There has also been a trend towards an unexpected form of re-aggregation. This has not been to restore monopolistic supply, which in any event would be combated by general anti-trust laws administered by the ACCC. Instead, all the privatised retailers and many of those remaining in government hands have moved to acquire some generation of their own. Also, Snowy Hydro and several privatised generators have created retail arms. These developments are a function of the need that generators and retailers see to manage risk. Risk management strategies that firms have employed, cover a gamut from different forms of contracting through ownership of supply.
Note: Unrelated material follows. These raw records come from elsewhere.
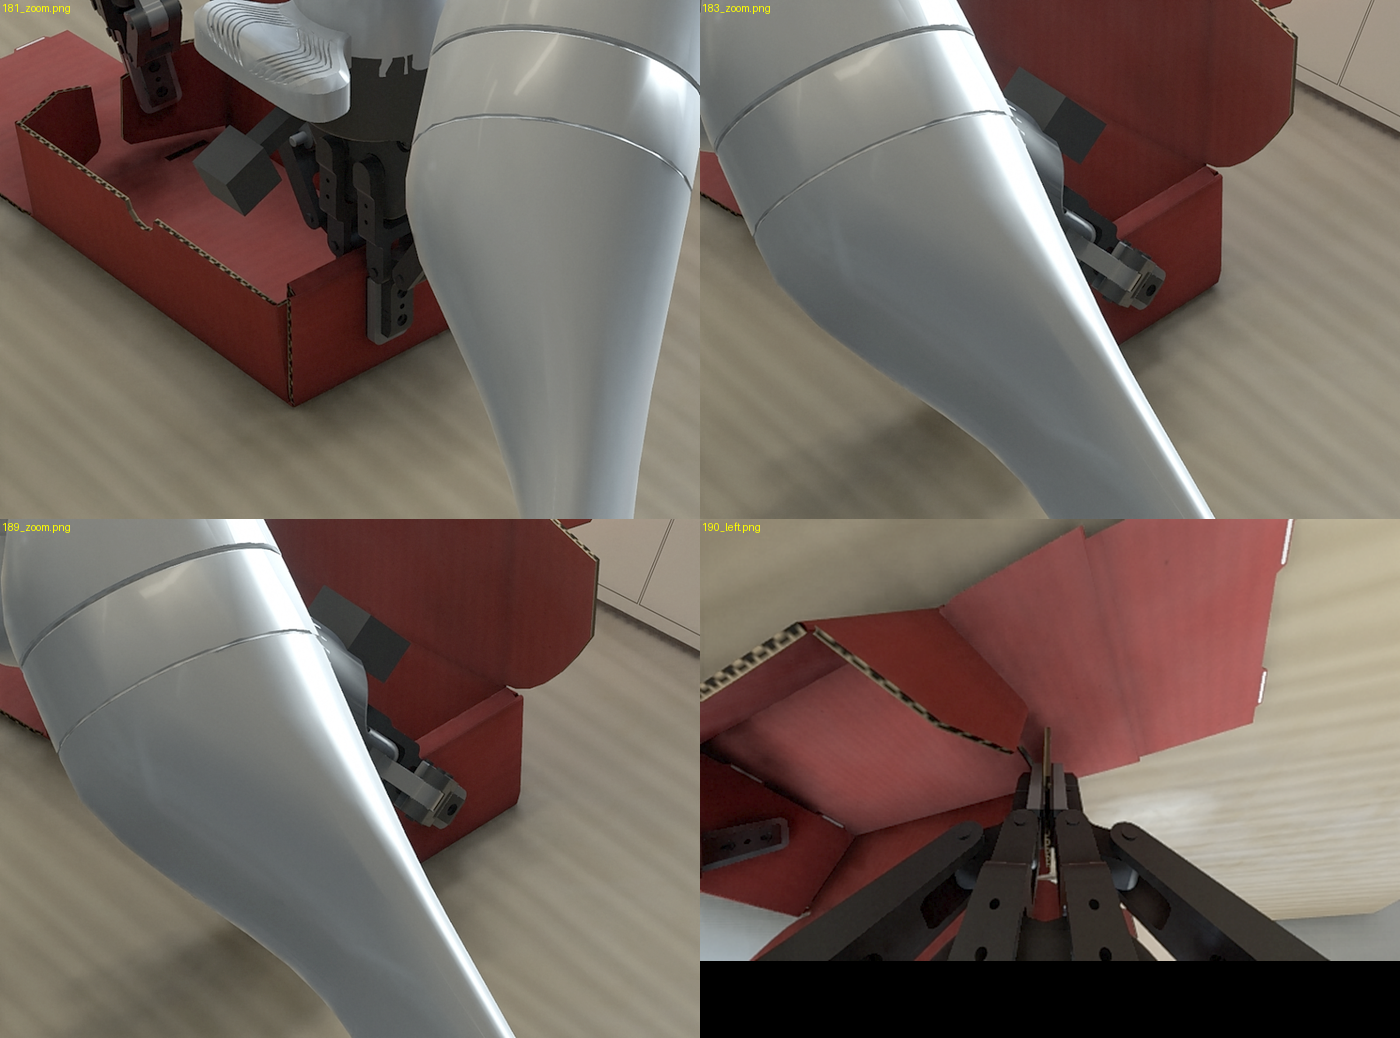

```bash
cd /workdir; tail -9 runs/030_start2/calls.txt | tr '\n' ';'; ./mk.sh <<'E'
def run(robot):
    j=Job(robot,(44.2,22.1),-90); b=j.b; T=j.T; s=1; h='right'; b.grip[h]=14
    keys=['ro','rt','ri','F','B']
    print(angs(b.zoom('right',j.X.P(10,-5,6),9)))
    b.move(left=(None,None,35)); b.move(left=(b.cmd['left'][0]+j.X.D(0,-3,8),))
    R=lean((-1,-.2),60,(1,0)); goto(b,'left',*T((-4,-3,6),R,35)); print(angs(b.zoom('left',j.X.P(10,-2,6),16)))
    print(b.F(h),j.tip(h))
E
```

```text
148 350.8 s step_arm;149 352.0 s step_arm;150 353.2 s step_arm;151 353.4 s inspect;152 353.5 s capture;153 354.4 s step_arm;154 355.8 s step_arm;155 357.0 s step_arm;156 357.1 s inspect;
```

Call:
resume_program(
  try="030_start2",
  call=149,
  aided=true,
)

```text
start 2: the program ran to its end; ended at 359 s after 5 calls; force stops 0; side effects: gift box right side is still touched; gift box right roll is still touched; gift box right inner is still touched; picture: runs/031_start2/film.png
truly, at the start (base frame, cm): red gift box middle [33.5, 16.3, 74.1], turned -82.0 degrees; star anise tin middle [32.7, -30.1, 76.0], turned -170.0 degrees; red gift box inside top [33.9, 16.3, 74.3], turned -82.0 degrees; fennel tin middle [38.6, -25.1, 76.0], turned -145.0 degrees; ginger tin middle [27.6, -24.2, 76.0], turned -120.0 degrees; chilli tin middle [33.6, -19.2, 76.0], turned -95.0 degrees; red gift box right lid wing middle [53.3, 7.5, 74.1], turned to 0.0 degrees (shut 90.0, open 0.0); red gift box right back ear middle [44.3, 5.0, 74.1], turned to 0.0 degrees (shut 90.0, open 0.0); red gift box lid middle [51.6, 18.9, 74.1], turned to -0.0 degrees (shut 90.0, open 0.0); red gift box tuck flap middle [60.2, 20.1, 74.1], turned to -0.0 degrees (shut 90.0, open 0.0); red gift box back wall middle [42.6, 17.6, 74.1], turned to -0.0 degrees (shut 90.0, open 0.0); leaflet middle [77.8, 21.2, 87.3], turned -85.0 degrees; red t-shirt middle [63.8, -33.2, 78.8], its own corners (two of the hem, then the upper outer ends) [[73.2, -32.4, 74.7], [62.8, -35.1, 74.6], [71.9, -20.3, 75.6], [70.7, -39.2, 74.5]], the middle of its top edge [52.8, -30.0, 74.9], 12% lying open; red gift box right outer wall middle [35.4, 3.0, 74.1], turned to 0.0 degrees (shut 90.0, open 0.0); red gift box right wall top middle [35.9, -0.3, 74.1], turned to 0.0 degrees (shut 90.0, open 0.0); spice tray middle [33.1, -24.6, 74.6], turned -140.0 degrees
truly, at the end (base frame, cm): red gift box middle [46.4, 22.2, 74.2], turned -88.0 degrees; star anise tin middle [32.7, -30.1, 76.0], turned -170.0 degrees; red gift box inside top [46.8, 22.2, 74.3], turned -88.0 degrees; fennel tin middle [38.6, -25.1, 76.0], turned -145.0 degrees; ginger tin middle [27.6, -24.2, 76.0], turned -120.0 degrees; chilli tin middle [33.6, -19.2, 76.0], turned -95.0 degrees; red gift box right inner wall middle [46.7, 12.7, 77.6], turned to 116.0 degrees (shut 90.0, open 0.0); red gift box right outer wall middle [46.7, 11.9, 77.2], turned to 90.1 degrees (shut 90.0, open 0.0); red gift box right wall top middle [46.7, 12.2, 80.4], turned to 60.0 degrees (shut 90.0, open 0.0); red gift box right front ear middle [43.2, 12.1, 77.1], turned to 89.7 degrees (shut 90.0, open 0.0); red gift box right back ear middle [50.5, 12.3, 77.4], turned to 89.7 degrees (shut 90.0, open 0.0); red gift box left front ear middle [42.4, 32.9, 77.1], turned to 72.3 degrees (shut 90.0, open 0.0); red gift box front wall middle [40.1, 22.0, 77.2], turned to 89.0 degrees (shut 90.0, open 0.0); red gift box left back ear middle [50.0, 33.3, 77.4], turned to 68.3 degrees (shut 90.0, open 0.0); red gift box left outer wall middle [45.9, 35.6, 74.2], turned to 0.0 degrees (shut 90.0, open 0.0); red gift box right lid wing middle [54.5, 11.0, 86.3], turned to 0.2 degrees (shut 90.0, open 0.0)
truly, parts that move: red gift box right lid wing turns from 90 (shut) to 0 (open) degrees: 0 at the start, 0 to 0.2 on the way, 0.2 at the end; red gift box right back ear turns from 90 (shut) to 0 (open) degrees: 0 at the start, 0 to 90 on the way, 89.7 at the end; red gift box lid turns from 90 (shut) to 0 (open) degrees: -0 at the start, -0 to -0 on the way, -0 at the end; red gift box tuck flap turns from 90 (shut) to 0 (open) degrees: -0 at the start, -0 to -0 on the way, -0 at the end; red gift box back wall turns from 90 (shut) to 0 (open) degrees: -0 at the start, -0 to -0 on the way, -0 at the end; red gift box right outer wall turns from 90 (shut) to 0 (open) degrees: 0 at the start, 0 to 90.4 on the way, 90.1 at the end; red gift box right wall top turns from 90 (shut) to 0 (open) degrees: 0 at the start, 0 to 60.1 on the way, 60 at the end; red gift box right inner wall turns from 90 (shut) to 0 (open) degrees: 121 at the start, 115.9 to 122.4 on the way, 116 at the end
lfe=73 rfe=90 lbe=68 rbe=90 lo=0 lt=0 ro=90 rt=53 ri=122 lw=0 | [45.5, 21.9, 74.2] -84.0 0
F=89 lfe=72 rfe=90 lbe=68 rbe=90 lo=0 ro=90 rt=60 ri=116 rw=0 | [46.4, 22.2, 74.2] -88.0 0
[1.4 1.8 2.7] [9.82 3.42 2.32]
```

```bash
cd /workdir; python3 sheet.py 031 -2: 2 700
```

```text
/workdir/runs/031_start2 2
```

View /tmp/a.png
Seeking some control over their supply (for retailers) or customers (for generators), is a risk management strategy that follows from the wholesale price shifts to which electricity is now subject.
Early concerns that retailer and generator amalgamations would lead to monopoly power and market inefficiencies have tended to abate as a result of evidence that competition is bringing lower prices and retail churn. The generator-retailer re-aggregation that has occurred has not been anti-competitive. The fact is that electricity retailers like other firms that assemble supplies sourced from affiliated and non-affiliated businesses are forced by market circumstances to ensure that the affiliates are not favored. The risk of high-price occurrences are too great for electricity retailers to gamble on fulfilling most of their needs in-house and the costs of alienating other sources by unprofessional behavior far outweigh any short-term benefits possible through collusion with in-house suppliers.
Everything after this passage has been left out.